L'avorteuse Caitlin Bernard.

Par Calvin Freiburger — Traduit par Campagne Québec-Vie — Photo : CBS News

2 décembre 2022, Indianapolis (LifeSiteNews) — Le procureur général républicain de l’Indiana, Todd Rokita, a déposé mercredi une action administrative contre l’avorteuse Dr Caitlin Bernard, l’accusant d’avoir violé les lois de l’État et les lois fédérales dans le cas d’une jeune fille de dix ans emmenée au-delà des frontières de l’État cet été pour un avortement.

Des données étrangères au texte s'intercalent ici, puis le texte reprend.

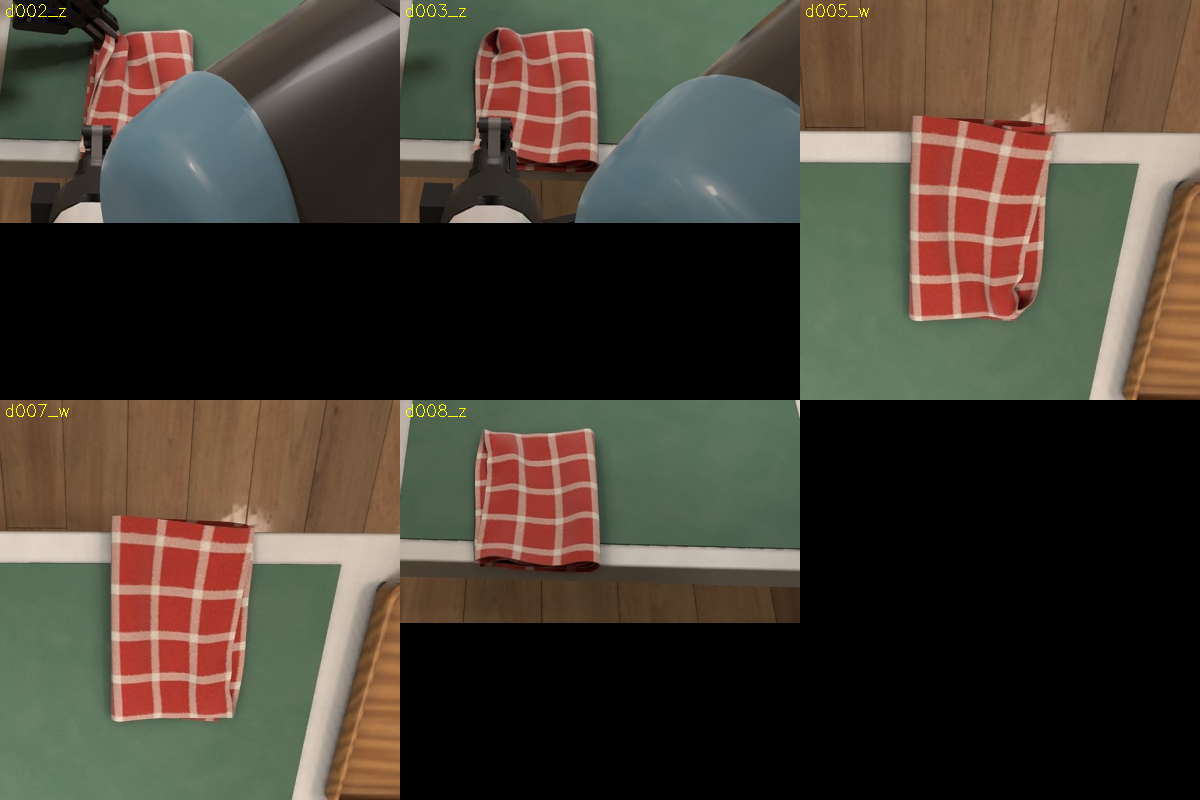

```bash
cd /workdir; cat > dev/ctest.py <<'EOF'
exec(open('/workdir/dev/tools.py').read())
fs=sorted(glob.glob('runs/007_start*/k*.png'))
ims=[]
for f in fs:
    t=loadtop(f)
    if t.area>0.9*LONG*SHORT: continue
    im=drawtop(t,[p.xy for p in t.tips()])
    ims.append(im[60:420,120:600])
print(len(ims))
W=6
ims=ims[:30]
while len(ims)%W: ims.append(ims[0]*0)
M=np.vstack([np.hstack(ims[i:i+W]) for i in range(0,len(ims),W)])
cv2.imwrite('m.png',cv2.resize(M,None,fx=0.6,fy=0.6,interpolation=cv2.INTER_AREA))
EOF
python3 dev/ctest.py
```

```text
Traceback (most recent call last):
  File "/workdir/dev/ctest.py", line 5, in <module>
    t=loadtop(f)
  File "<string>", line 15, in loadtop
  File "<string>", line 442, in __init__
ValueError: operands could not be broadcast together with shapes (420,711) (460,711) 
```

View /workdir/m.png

Le 1er juillet, l’Indianapolis Star a rapporté que trois jours après que la Cour suprême des États-Unis ait rendu sa décision dans l’affaire Dobbs v. Jackson Women’s Health Organization renversant Roe v. Wade, Bernard « a reçu un appel d’un collègue, un médecin de l’Ohio spécialisé dans la maltraitance des enfants. Quelques heures après l’action de la Cour suprême, l’État de Buckeye avait rendu illégal tout avortement après six semaines. Ce médecin avait dans son cabinet une patiente de 10 ans, enceinte de six semaines et trois jours... La jeune fille a rapidement pris le chemin de l’Indiana pour être prise en charge par Bernard. »

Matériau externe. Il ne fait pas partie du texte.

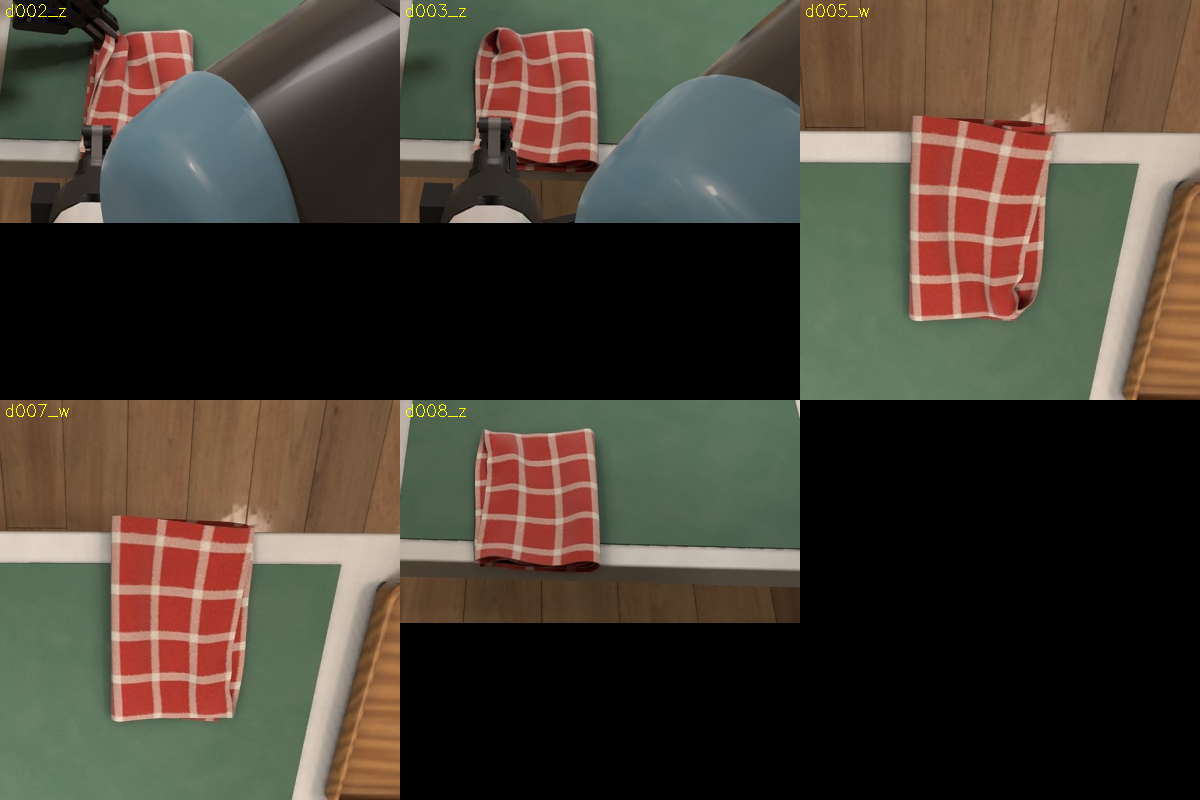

Les partisans de l’avortement ont rapidement diffusé l’histoire afin de susciter la peur quant aux effets supposés qui résulteraient de ce qu’on laisse les États fixer leurs propres lois sur l’avortement, tandis que les pro-vie et d’autres personnes ont remis en question l’histoire en raison de son manque de détails corroborants. Mais plus tard dans le mois, l’histoire a été confirmée par l’inculpation de Gershon Fuentes, 27 ans, immigrant illégal et petit ami de la mère de la victime. Les révélations ultérieures sur l’affaire ont suscité des spéculations quant à la possibilité que la jeune fille ait en fait été emmenée en Indiana pour avorter afin d’éviter d’identifier son violeur.

Le 30 novembre, le bureau de Rokita a annoncé le dépôt d’une plainte administrative contre Bernard, sur la base de son « propre témoignage sous serment » indiquant « qu’elle a violé les lois fédérales et de l’Indiana relatives à la vie privée des patients et au signalement des abus sur les enfants ».